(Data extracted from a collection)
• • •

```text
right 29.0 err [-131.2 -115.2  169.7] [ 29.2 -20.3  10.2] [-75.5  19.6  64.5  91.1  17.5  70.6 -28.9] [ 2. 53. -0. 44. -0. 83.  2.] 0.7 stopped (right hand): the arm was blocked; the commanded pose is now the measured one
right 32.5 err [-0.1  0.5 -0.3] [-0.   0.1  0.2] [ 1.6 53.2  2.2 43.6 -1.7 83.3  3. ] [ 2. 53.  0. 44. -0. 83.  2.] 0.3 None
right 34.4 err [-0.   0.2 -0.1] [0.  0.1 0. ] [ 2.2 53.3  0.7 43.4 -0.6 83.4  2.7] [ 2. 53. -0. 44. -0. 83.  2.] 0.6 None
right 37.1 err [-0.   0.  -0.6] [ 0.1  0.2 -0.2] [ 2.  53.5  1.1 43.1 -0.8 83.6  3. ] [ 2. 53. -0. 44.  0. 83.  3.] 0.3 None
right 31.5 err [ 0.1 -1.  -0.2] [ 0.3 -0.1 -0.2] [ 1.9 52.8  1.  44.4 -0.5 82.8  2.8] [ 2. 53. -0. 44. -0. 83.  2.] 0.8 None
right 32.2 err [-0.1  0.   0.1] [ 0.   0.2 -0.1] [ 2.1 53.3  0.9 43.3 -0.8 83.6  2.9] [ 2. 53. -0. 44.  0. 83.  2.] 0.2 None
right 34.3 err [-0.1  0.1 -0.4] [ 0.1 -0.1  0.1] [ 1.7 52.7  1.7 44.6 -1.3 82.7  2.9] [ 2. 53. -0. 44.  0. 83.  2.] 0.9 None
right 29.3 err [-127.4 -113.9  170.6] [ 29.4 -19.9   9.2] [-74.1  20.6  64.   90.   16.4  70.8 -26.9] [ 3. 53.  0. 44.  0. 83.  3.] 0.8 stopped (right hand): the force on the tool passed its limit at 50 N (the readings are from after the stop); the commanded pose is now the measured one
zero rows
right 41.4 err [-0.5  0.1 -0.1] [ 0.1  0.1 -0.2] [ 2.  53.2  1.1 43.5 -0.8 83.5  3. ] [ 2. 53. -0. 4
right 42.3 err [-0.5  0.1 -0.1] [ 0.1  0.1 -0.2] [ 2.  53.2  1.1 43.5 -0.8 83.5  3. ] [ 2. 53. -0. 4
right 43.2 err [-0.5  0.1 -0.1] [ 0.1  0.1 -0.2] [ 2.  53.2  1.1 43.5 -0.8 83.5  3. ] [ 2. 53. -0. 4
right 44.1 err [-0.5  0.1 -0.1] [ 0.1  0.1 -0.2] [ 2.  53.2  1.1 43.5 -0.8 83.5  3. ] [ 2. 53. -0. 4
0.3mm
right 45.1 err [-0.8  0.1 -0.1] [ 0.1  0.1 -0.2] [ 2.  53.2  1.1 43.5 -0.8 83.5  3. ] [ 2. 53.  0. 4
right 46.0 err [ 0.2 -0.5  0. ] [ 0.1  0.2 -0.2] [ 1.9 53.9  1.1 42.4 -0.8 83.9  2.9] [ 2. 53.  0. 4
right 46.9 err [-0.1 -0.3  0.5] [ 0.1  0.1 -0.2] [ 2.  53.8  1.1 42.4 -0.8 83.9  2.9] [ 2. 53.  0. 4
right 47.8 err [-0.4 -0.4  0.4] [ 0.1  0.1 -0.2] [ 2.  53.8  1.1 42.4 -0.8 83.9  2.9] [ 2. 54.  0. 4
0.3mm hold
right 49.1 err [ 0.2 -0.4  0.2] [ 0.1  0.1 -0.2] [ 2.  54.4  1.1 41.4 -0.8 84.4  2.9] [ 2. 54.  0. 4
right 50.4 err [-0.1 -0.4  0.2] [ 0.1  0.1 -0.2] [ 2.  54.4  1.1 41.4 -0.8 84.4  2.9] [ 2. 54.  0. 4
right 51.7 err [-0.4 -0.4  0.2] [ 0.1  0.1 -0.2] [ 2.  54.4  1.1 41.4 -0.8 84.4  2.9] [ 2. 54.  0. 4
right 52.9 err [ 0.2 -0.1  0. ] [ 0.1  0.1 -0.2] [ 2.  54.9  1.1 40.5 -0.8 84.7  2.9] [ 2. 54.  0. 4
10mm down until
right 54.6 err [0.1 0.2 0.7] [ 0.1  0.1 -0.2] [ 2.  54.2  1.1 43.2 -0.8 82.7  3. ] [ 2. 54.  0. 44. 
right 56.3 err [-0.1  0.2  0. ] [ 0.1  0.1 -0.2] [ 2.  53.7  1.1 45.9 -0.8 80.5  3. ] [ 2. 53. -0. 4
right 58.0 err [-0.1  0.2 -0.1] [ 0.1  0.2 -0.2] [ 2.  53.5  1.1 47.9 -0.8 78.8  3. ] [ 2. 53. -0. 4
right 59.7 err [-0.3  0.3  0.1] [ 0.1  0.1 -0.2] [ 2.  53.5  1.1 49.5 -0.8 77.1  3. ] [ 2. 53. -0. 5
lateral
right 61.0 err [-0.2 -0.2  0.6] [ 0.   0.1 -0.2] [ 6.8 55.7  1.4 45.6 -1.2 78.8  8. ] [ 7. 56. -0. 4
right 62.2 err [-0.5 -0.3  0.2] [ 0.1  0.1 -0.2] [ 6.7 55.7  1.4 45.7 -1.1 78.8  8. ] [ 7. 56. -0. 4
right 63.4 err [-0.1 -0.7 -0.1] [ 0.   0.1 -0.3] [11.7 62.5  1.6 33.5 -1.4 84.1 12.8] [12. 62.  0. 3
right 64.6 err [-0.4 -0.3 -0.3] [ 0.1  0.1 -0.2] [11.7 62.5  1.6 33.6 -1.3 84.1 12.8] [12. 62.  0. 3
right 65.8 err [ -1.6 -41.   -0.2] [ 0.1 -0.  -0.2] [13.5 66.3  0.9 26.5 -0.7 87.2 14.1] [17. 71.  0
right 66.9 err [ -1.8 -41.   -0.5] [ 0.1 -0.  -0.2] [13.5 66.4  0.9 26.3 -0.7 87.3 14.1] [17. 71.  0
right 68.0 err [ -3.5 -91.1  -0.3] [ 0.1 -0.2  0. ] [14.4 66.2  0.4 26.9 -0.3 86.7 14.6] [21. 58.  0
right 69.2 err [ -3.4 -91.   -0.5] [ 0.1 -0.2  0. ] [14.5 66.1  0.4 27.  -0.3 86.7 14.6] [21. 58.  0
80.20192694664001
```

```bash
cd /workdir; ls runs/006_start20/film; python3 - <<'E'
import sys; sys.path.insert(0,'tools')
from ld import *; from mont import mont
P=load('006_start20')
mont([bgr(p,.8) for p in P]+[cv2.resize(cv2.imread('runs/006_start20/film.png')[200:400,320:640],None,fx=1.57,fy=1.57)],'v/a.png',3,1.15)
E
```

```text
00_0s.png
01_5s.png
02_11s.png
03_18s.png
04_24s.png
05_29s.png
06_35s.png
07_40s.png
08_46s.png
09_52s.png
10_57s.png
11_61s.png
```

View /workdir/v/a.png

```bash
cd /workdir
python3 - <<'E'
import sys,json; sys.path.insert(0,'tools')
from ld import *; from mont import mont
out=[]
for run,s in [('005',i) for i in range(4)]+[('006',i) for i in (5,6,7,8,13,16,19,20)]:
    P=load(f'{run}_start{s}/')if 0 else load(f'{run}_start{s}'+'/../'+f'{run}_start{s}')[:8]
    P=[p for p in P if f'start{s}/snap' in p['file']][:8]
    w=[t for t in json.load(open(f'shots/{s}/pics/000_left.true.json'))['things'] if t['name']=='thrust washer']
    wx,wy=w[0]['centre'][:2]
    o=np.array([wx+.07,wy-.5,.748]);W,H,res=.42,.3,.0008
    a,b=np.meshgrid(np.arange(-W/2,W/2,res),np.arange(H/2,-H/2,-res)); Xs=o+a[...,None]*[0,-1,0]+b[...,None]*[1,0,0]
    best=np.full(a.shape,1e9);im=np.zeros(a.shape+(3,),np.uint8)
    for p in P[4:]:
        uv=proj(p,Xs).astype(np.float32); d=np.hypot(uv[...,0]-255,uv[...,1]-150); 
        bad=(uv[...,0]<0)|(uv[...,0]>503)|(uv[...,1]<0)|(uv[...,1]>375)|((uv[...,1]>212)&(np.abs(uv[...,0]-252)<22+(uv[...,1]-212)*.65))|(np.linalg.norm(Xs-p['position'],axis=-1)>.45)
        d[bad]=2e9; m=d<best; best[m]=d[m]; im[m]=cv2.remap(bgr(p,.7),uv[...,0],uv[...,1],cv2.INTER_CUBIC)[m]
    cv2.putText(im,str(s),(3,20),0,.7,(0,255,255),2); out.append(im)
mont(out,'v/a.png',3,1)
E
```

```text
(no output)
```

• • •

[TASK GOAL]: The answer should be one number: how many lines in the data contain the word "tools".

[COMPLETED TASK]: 2